Sunday, November 6, 2011

No. 942 – Hope


Performer: Rush
Songwriters: Alex Lifeson
Original Release: Snakes & Arrows
Year: 2007
Definitive Version: Snakes & Arrows Live, 2008

My buddy Dave sent me the word last year: Rush was touring, and to celebrate the 30th anniversary of Moving Pictures, they were going to play the entire album start to finish—as if I needed any more incentive to see them for the 10th time!

They were going to play two dates in July in Chicago at Your Bank Name Here Pavilion on Northerly Island, which I had been to for the first time only the year before to see Crosby, Stills & Nash. It’s a cozy outdoor venue, and I loved that I would have the chance to see Rush there. Laurie and I chose the second night—it would be the day after we got back from a long weekend at Torch Lake after the Fourth—and I got tickets when they went on sale about 25 rows back and to the side. They’d be great seats for sure.

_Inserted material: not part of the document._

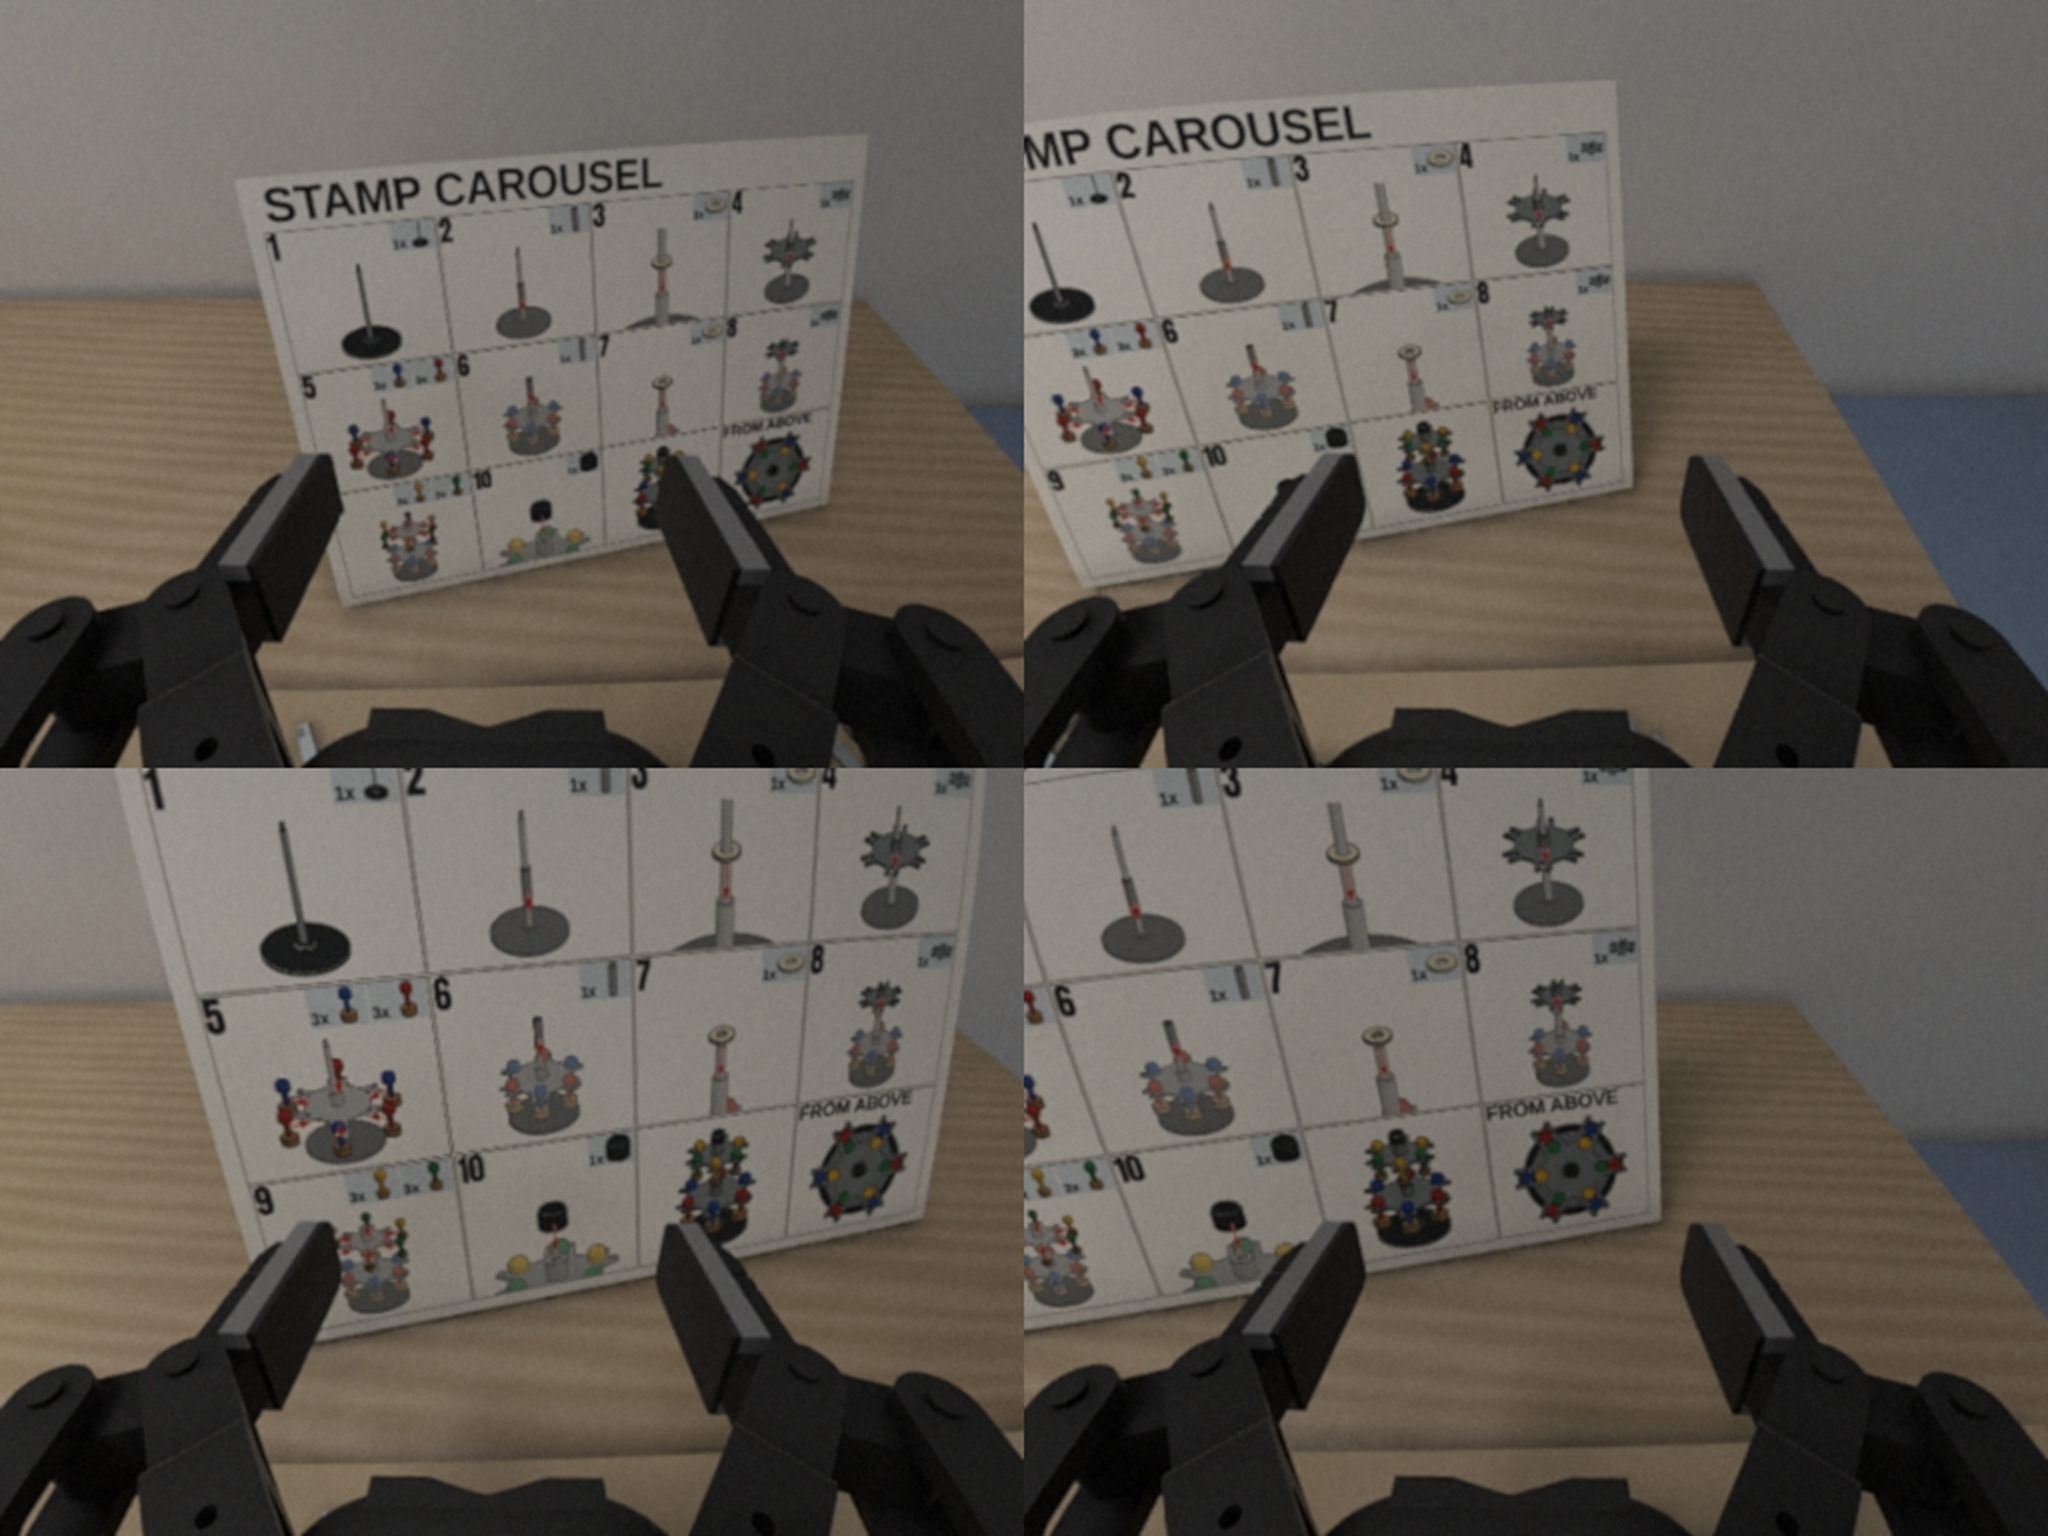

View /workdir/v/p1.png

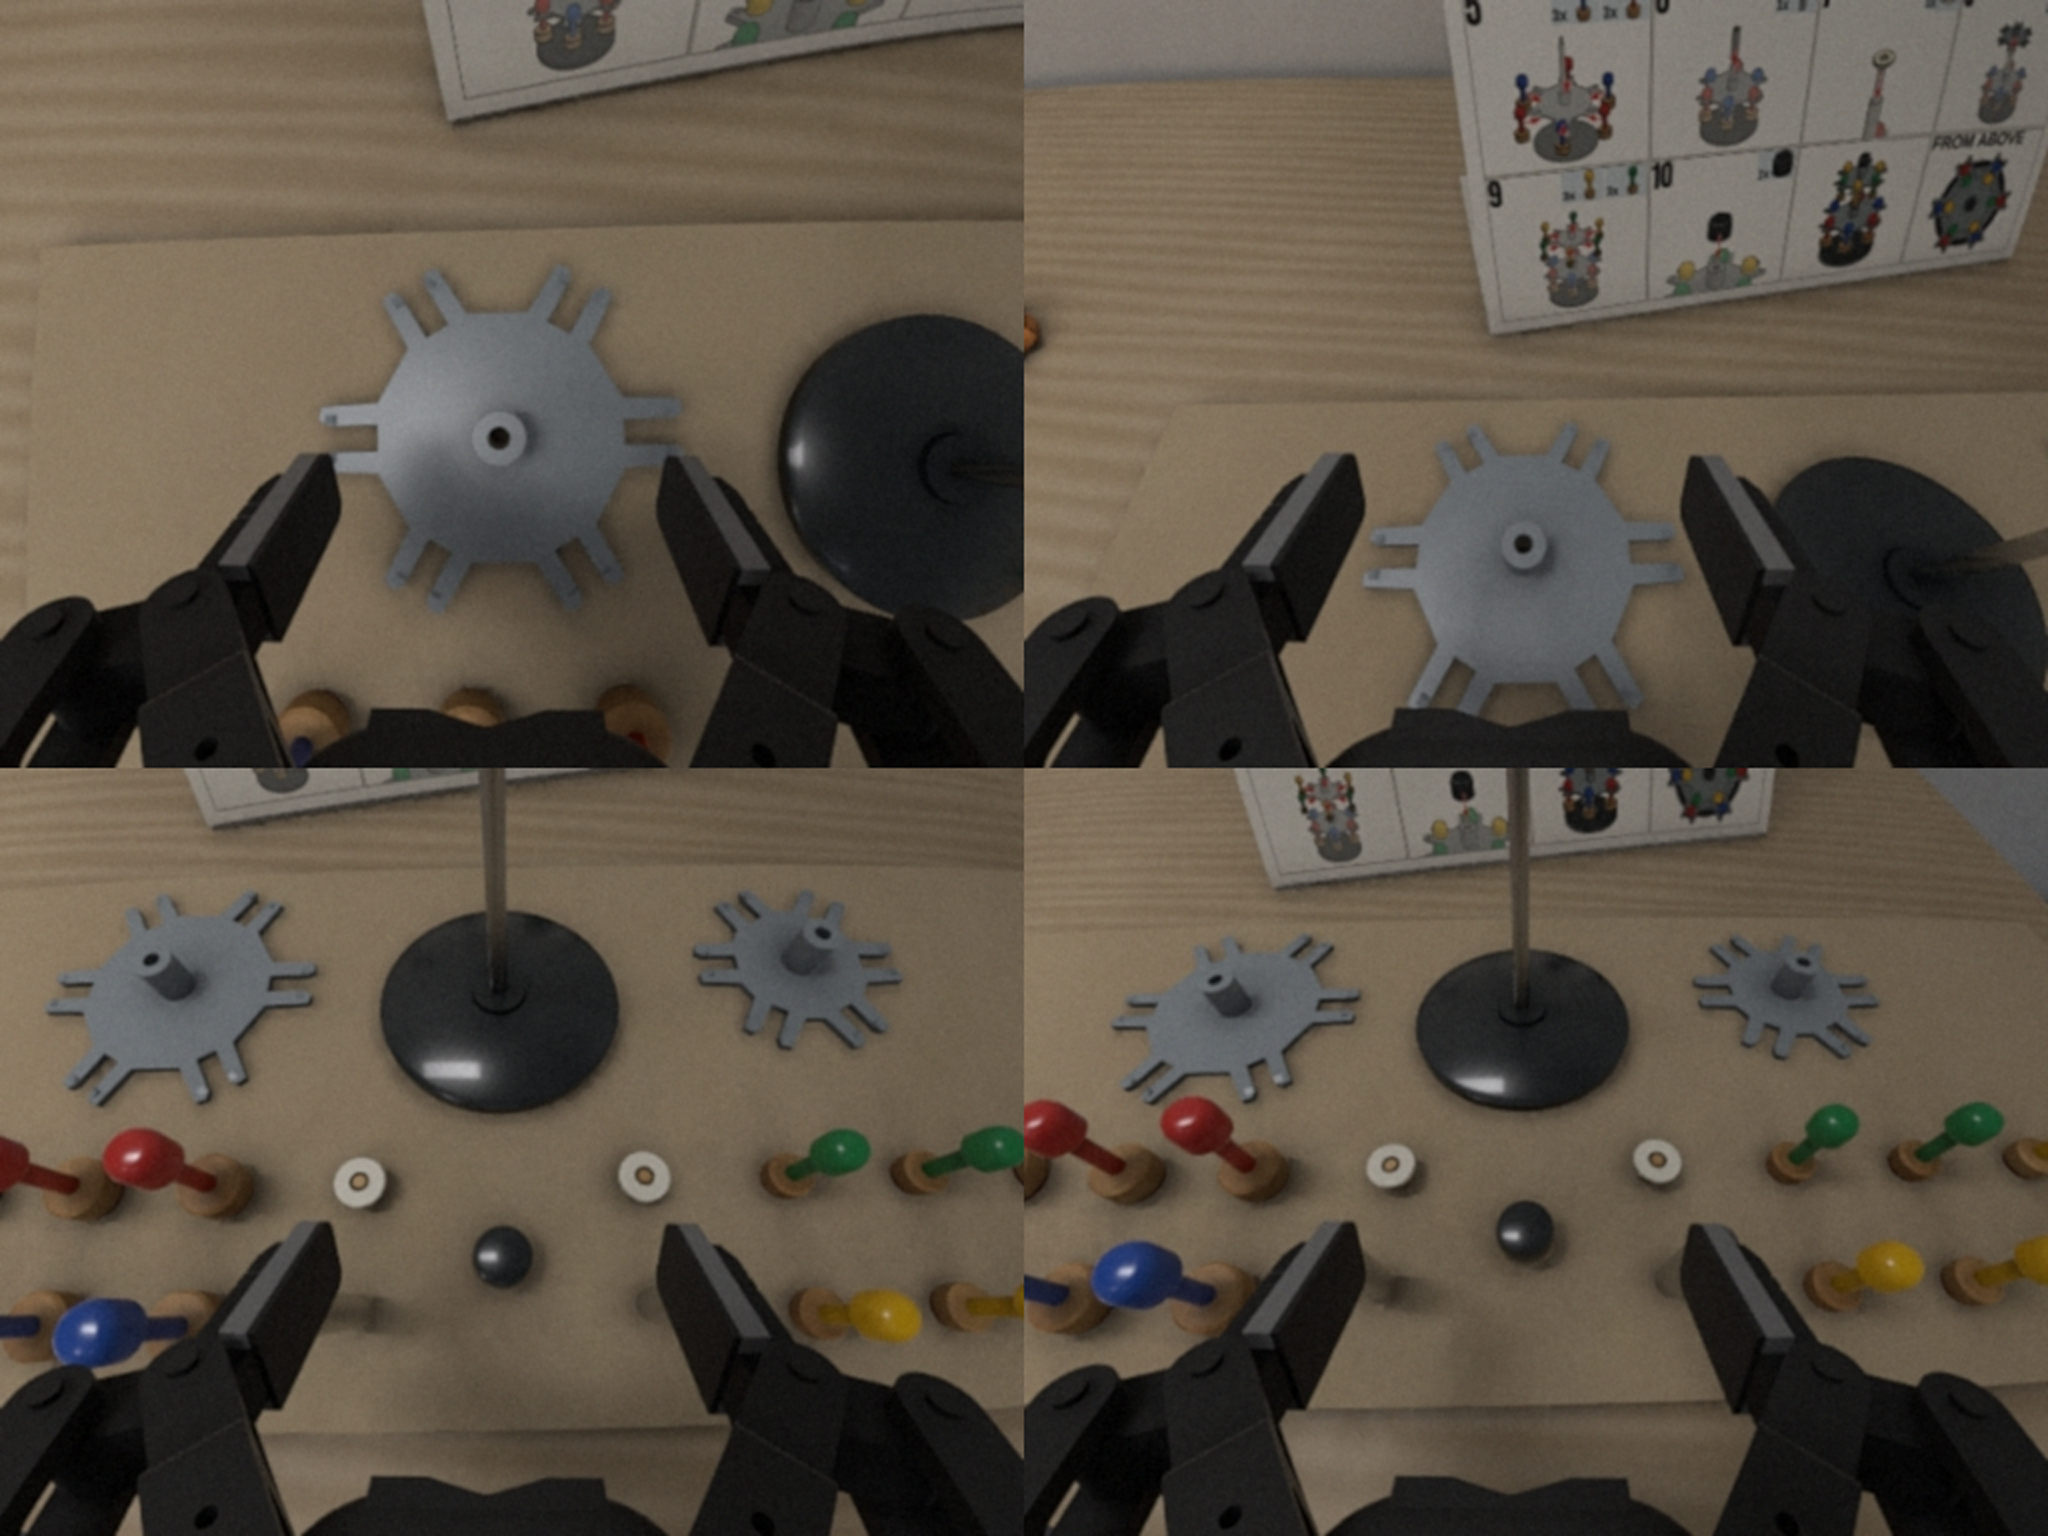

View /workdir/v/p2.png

Laurie, being unemployed at the time, was coming from home; I’d be coming from work. We’d meet up downtown and hike out to the show, which was out past Adler Planetarium. (It’s where Meigs Field used to be, until Mayor Daley snatched up the land and tore up the runway, because he could.) I took a change of clothes to work; it was supposed to be in the 90s.

There also was a chance of rain, and the tickets said rain or shine, so, well, OK, rock ‘n’ roll. We didn’t have ponchos, but it’s supposed to be warm, so what would getting a little wet matter? We’d be oblivious to that soft summer rain.

Well, you would have had to have been oblivious, period, to not notice the rain. The show was scheduled to start at 7:30, and at about 6:30, a massive thunderstorm struck. We cabbed it from where we met up for dinner downtown, and by the time we made it to the show, the rain was easing up--temporarily. We were drenched by the time we made it to our seats. Fortunately, it was warm, so it wasn’t cold. It could have been worse: The beer taps could’ve been dry.

The rain eventually did stop, but the tarps stayed on Rush’s equipment. When I saw on my cellphone that it was almost 8:30, I said to Laurie, we’re right at cut-off time. Because of curfew, they had better get out on stage soon or call it.

No sooner had the words left my lips when a stagehand trudged out sheepishly and asked, “Well … how’s everyone doin’ tonight?” Yep, they called it. No show: the first concert cancellation I was a part of. It was rain or shine, not thunderstorm or shine. I can’t say I disagreed with the decision. Fear not: A make-up date would be announced shortly.

So back home we trudged through the puddles; our shoes squishing with each step but with Hope in our hearts (if not in our ears) that a pleasure delayed was not in fact a pleasure denied. I’ve waited this long to finally see the boys play The Camera Eye—the centerpiece opus of Moving Pictures—I can wait a little longer.